Des recherches génétiques récentes ont radicalement remodelé notre compréhension de la façon dont les chats domestiques (« Felis catus ») en sont venus à vivre aux côtés des humains. Contrairement aux hypothèses précédentes, les chats n’ont pas été domestiqués aussi tôt qu’on le pensait, et leur propagation à travers le monde a suivi une chronologie beaucoup plus tardive qu’on ne le pensait auparavant. L’étude révèle que les chats sont originaires d’Afrique du Nord et se sont dispersés en Europe et en Asie de l’Est au cours des 2 000 dernières années, plutôt que d’avoir été introduits en Europe dès 9 600 avant JC.
Le voyage du chat sauvage d’Afrique vers l’Europe
Une équipe dirigée par Claudio Ottoni de l’Université de Rome Tor Vergata a analysé plus de 225 spécimens de chats anciens provenant de sites archéologiques d’Europe et de Turquie. En obtenant 70 génomes anciens, ils ont retracé l’arrivée de chats sauvages africains génétiquement identifiables (« Felis lybica lybica ») en Europe jusqu’au deuxième siècle après JC, plus précisément en Sardaigne, en Italie. Avant cela, tous les restes de félins européens étaient identifiés comme étant des chats sauvages européens (« Felis silvestris »). Cela signifie que la domestication des chats en Europe est un processus beaucoup plus récent qu’on ne le pensait auparavant.
La recherche suggère que les civilisations méditerranéennes ont joué un rôle déterminant dans la propagation des chats sauvages africains, avec au moins deux populations distinctes impliquées. Un groupe s’est établi en Sardaigne, devenant la base génétique des chats sauvages sardes modernes, tandis que l’autre a finalement donné naissance aux chats domestiques modernes. Ottoni note que l’adaptabilité du chat aux environnements humains a été la clé de son succès :
« Au début du processus de domestication, les chats étaient probablement très doués pour s’adapter à l’environnement humain… leur plasticité écologique leur a permis de réussir. »
La route de la soie et les chats en Asie de l’Est
Pendant ce temps, en Asie de l’Est, une histoire distincte mais tout aussi intrigante s’est déroulée. Une étude menée par Shu-Jin Luo de l’Université de Pékin a examiné des restes félins s’étendant sur plus de 5 000 ans en Chine. Étonnamment, les premiers chats étroitement associés aux humains n’étaient pas du tout des chats domestiques, mais des chats léopards (Prionailurus bengalensis), un petit chat sauvage originaire de la région. Ces chats ont vécu aux côtés des humains pendant plus de 3 500 ans, probablement attirés par les rongeurs, mais jamais véritablement domestiqués.
Les vrais chats domestiques ne sont arrivés en Chine qu’il y a environ 1 300 ans, sous la dynastie Tang. Les preuves génétiques relient clairement ces chats à des populations du Moyen-Orient et d’Asie centrale, amenées le long de la Route de la Soie par les commerçants. Malgré une longue relation commensale, les chats léopards n’ont finalement pas réussi à être domestiqués et se sont retirés dans leurs habitats naturels.

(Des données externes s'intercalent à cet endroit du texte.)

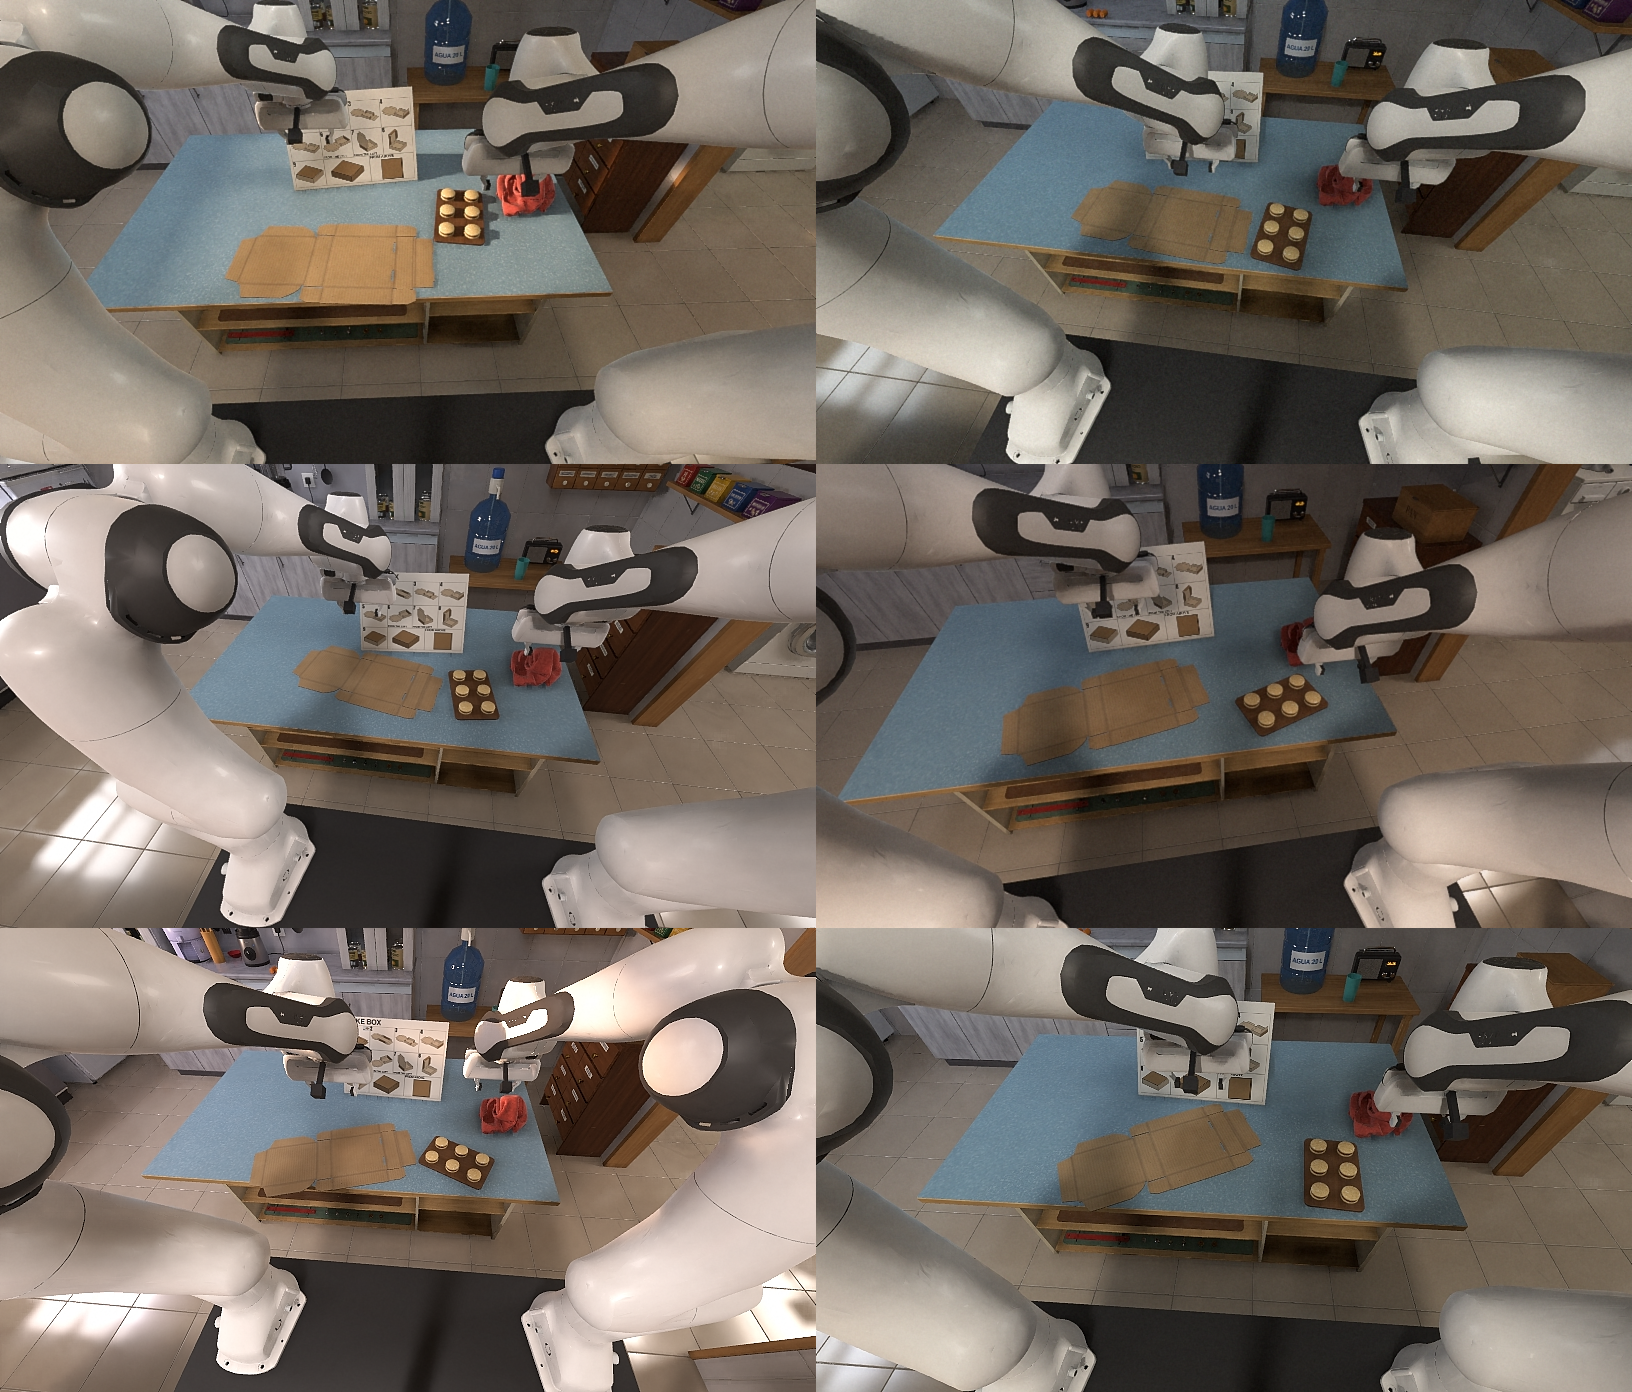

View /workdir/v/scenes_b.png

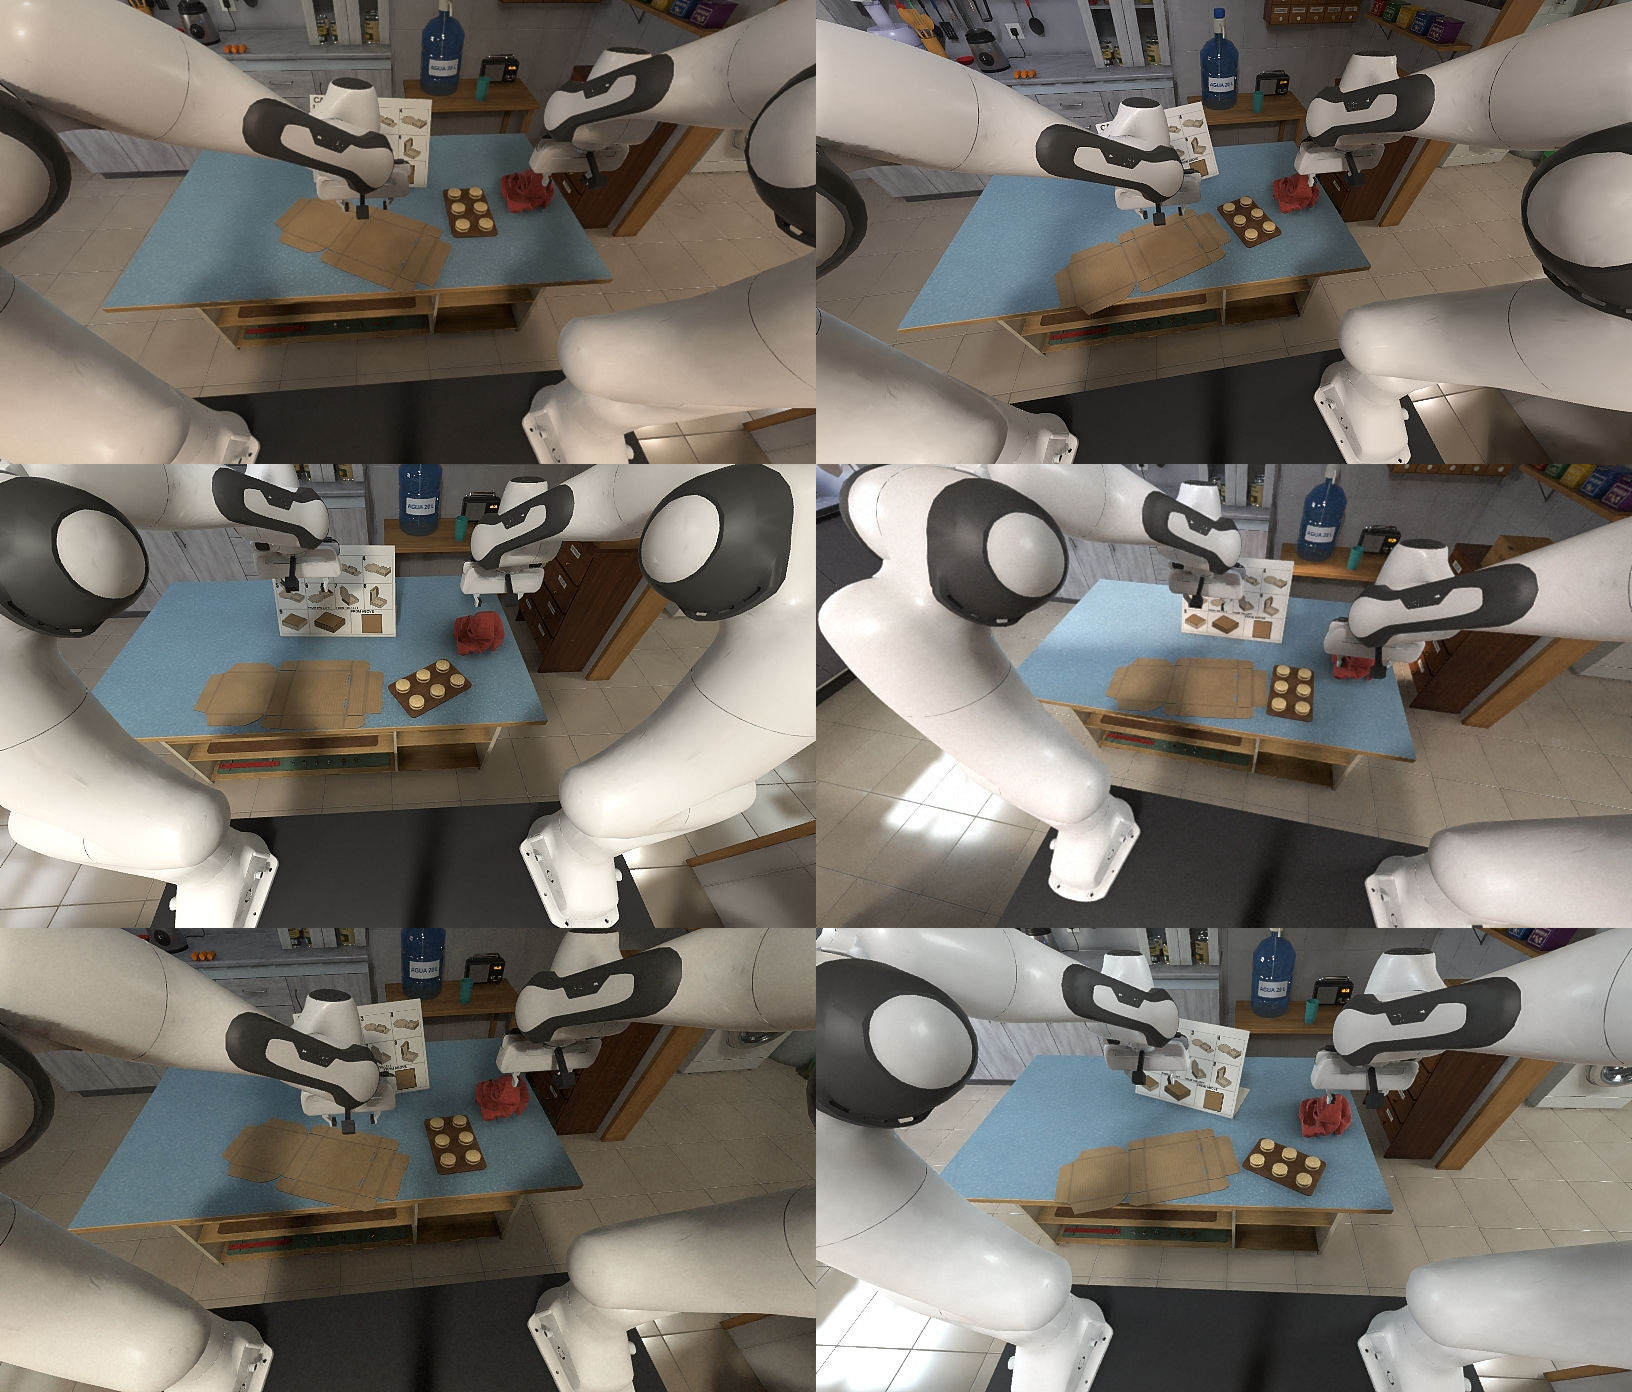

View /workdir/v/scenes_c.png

La réponse de Luo aux questions courantes sur le fait de garder les chats léopards comme animaux de compagnie est directe :
« Nos ancêtres l’ont essayé pendant plus de 3000 ans, et ils ont échoué. »
Pourquoi c’est important
Ces résultats soulignent que la domestication n’est pas toujours un processus simple. Le succès des chats domestiques n’était pas une fatalité ; cela dépendait de lignées génétiques spécifiques, des conditions environnementales et des interactions humaines. Les expériences contrastées des chats sauvages d’Afrique et des chats léopards mettent en évidence la manière dont différentes espèces réagissent aux pressions de la domestication. Cette recherche souligne également que les délais de domestication peuvent être considérablement modifiés par de nouvelles preuves génétiques, remettant en question les hypothèses de longue date sur les relations homme-animal.
En conclusion, l’histoire d’origine des chats domestiques est beaucoup plus nuancée qu’on ne le pensait auparavant. L’analyse génétique révèle une propagation relativement récente de l’Afrique du Nord à l’Europe et à l’Asie de l’Est, façonnée par les routes commerciales, l’adaptation écologique et l’échec ultime des autres espèces à s’intégrer pleinement dans les sociétés humaines.